Thermal endometrial destruction by means of a balloon catheter : experimental and clinical evaluation of a new form of treatment for menorrhagia

University dissertation from Department of Obstetrics and Gynaecology, Lund University Hospital, SE-221 85 Lund, Sweden

Abstract: Thermal endometrial destruction by means of a silicone balloon catheter is a new form of treatment for menorrhagia aimed at reducing menstrual blood loss. The purpose of the present work was to study, experimentally, the thermal effects on and the thermal conductivity of uterine tissue, to obtain a basis for the estimation of optimal treatment conditions by means of numerical analyses using a computer simulation model, to elucidate possible problems which may arise during the procedure, to evaluate how the patients tolerated this treatment and to judge which patients were suitable for this form of treatment and, finally, to study the uterine cavity after treatment and the long-term results of treatment.

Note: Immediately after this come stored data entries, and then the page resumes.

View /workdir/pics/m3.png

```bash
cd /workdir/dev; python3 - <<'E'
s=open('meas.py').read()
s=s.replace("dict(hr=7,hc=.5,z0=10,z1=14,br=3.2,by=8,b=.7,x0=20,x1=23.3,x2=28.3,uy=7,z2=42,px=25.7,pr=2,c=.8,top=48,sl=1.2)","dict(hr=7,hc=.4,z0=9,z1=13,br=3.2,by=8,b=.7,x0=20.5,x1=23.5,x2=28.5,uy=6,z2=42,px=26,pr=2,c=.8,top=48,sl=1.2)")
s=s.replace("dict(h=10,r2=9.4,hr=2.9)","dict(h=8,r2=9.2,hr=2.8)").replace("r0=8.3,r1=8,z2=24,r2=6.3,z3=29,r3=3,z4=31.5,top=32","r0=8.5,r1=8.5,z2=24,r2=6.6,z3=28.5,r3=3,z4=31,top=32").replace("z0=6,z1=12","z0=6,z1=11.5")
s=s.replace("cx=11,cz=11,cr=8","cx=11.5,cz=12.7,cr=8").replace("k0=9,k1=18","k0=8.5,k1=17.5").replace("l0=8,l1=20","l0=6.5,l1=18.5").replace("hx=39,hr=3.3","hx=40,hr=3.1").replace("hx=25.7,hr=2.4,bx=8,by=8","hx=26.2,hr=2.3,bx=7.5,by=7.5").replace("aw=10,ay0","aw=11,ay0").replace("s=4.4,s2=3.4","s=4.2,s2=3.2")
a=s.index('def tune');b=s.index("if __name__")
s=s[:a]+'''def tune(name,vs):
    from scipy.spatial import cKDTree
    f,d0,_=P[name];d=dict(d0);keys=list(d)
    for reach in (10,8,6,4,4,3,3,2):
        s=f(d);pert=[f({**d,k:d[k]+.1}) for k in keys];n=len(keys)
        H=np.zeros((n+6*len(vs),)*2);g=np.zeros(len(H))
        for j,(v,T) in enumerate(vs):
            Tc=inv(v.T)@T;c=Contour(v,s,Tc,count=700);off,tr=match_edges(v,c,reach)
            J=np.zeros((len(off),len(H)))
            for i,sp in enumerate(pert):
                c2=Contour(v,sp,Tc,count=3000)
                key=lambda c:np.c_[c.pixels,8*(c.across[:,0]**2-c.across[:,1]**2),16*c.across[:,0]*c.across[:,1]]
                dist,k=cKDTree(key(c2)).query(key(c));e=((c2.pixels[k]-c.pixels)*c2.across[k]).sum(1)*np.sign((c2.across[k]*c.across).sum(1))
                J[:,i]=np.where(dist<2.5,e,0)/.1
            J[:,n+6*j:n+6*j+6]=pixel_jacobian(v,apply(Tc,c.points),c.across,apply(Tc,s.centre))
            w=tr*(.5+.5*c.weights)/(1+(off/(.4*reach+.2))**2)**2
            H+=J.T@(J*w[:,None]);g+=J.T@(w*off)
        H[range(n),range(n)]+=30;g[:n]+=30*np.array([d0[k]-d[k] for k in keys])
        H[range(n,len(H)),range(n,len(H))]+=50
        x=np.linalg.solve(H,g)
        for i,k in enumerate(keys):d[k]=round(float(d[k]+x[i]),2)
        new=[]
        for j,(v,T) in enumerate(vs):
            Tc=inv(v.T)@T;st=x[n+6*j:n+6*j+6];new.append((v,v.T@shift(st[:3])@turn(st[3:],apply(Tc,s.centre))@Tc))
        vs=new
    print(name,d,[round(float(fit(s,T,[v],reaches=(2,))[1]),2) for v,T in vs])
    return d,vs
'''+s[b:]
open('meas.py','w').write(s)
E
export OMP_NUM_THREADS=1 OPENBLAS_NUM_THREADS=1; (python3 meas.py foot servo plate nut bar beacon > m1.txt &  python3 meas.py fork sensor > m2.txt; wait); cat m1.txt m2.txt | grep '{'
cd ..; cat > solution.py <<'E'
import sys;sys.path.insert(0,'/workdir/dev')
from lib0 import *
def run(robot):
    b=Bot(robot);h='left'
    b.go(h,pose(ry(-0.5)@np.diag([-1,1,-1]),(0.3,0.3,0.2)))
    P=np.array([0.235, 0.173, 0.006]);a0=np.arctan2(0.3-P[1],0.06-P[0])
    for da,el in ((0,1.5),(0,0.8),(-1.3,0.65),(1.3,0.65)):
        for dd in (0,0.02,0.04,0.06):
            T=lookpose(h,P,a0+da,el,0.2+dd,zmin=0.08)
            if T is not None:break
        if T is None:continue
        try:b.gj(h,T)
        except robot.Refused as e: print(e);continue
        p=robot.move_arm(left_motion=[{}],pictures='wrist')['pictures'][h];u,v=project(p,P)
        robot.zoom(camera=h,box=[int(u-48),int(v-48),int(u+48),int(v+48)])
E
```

The treatment was performed on 117 women from August 1993 to December 1996, and 116 were followed up. The treatment exerts thermal effects on the endometrium and myometrium without damage to surrounding tissue. The endometrium and myometrium were found to have similar thermal conductivities. Simulations demonstrated the importance of the intracavitary temperature and pressure, while the duration of the treatment was found to be less important. There were no immediate peroperative complications, and the treatment was well tolerated by the patients. Women exhibiting uterine intracavitary changes should not be treated by this form of treatment and it should not be recommended for women with submucosal leiomyomas. After treatment, the uterine cavity was observed to be fibrotic. The treatment significantly reduced the measured menstrual blood volume (p<0.001) and the number of reported bleeding days (p<0.001). After 25 months' mean follow-up time (range 10-49) the success rate was 94%, excluding women with preoperative intracavitary changes and pretreatment ultrasonographically identified submucosal leiomyomas. Thus, this out-patient treatment has a high success rate. It is safe for the patient and easy for the physician to learn.